San Lu is the joint venture partner of New-Zealand-based dairy giant Fonterra Co-operative Group.
The following day, as Chinese authorities revealed that the chemical compound melamine had been found in samples of baby milk powders, Chinese media reported that the San Lu Group had issued an immediate recall of milk formula made before August 6. The only comment that could be drawn from Fonterra was, "We understand that the product involved is only sold in China."
On September 15, as the Chinese media reported a second death from melamine-laced milk powder, the New Zealand Prime Minister announced that it was her government that had blown the whistle on the tainted milk scandal and set off the recall following the failed attempt by Fonterra to have its joint venture partner's products removed from sale.

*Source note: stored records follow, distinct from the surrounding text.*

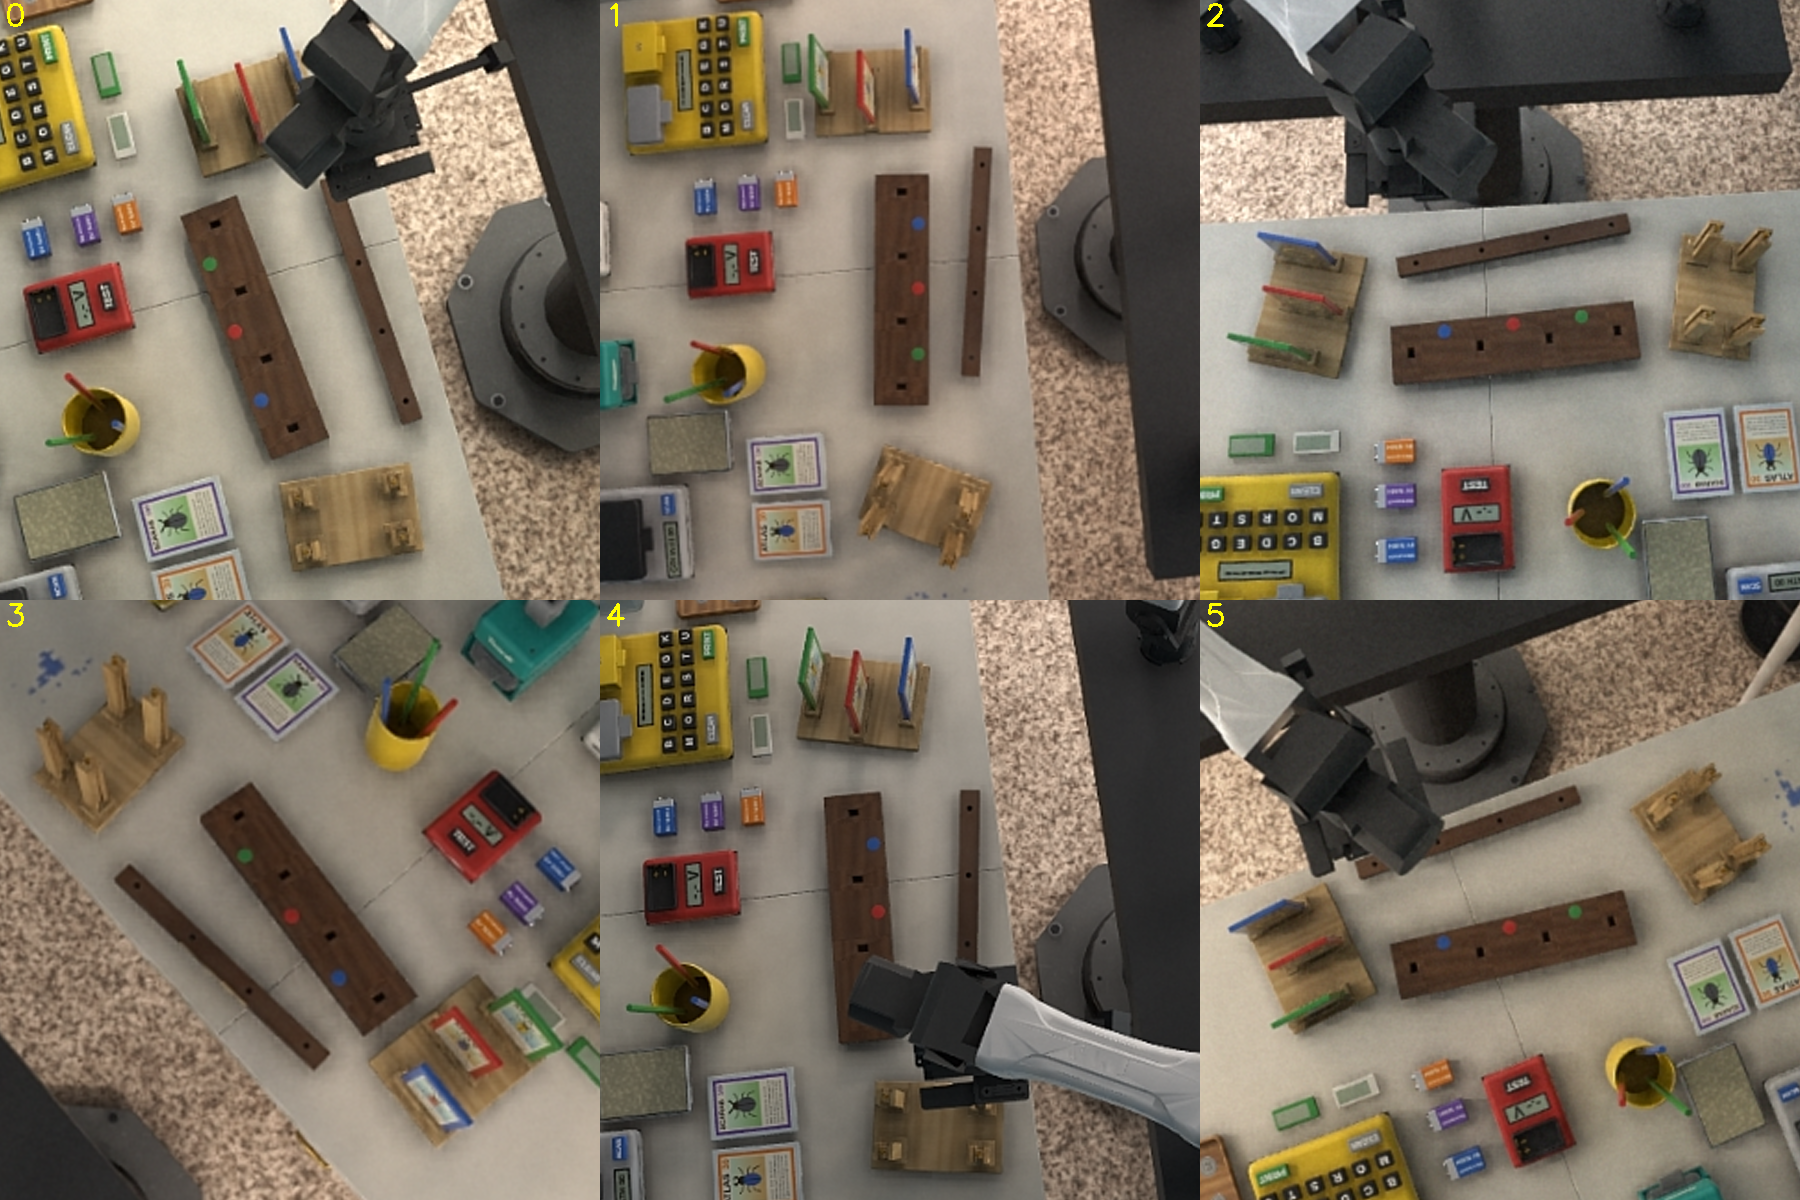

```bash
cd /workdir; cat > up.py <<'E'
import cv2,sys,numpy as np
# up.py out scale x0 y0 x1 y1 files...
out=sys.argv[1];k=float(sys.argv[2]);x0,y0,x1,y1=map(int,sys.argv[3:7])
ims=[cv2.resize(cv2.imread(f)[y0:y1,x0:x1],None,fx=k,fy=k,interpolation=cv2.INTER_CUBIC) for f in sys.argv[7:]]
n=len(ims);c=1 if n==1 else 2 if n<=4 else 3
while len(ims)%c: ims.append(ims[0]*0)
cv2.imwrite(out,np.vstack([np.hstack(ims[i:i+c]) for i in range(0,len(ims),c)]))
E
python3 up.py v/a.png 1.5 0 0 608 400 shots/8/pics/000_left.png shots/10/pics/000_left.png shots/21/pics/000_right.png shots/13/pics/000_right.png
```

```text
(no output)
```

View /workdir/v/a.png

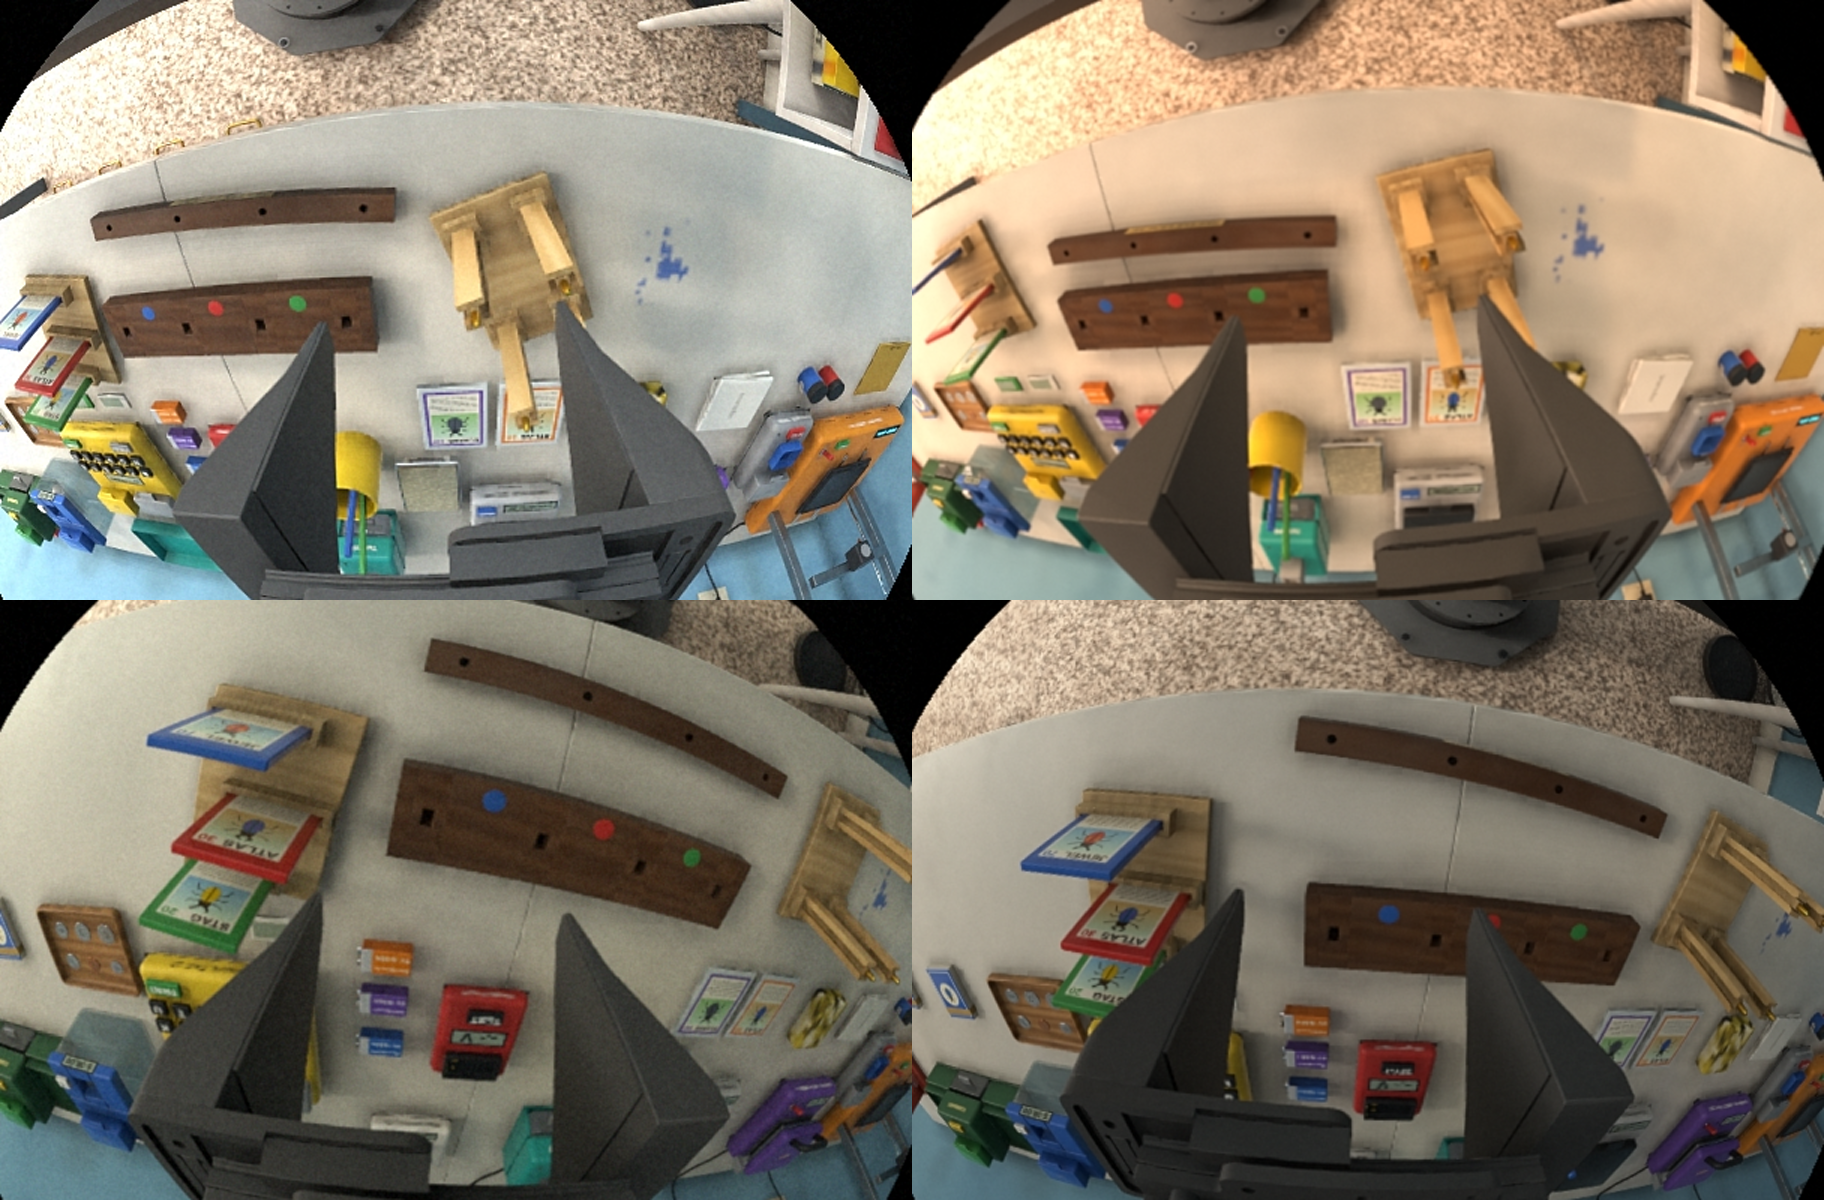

That same day, Fonterra issued a statement which was stunningly ambiguous and evasive. They revealed that they had been advised of the contamination of baby formula at a San Lu Board meeting which had taken place on August 2! The statement goes on to say that they "pushed hard" for San Lu to recall the formula and that San Lu "immediately implemented a trade recall of infant formula" followed by "a full public recall of all infant formula". However, this "immediate recall" didn't happen until September 12 - 5 days after the New Zealand government alerted the Chinese government after having been alerted by Fonterra 3 days before.
What was Fonterra doing between August 2 and September 5, when it took the step to inform the New Zealand government?
At a media conference on September 24 to announce its 2007/08 results and cash distribution to farmer-shareholders, Fonterra management offered an answer to explain its scandalous omission: "We firmly felt the most effective way to get the product off the shelves and away from consumers was to work within the Chinese system".
But did it take one month for Fonterra to realize that working within the Chinese system wasn't working? The long history of official complicity and complacency in the face of food contamination scandals in China should have been taken as a call to immediate action.
Amazingly, company management continues to contend they had done all they possibly could during this period, and are now trying to relativize their responsibility by calling San Lu's handling of the melamine scandal "appalling" and accusing them of having attempted to cover up the contamination since December 2007.
Fonterra's own handling of the crisis can only be called a cover up - not only of the contamination scandal, but of its own negligence. Why was Fonterra not aware that San Lu had been receiving complaints about contaminated milk powder since December 2007? The answer might be found in the company's own admission that only one of its 3 directors on the Board of San Lu is a Mandarin speaker. Unofficial websites had been asking questions about tainted milk powder from San Lu for months. Why was Fonterra not monitoring these blogs about food safety? Why did Fonterra fail to put people and systems in place to ensure standards and product safety? Why did it fail to put any efforts into securing the safety of the supply chain?
It is clear that working within the Chinese system has not brought the hoped-for results. Four babies have died and some 50,000 more are ill from adulterated milk powder; Fonterra has taken an impairment charge of the equivalent of USD 95 million to cover the cost of the product recall and loss in San Lu's brand value; and Fonterra's own goodwill has been damaged as the public continues to ask how the company could possibly have let this scandal for so long without publicly sounding the alarm.
Fonterra have talked about the tragedy of the deaths and the thousands seriously ill. They have talked about damage to the brand and loss to their investment. What they have not talked about is that their negligence in China and damage to their reputation puts jobs and livelihoods at risk, including in New Zealand where their products represent 25% of export revenue.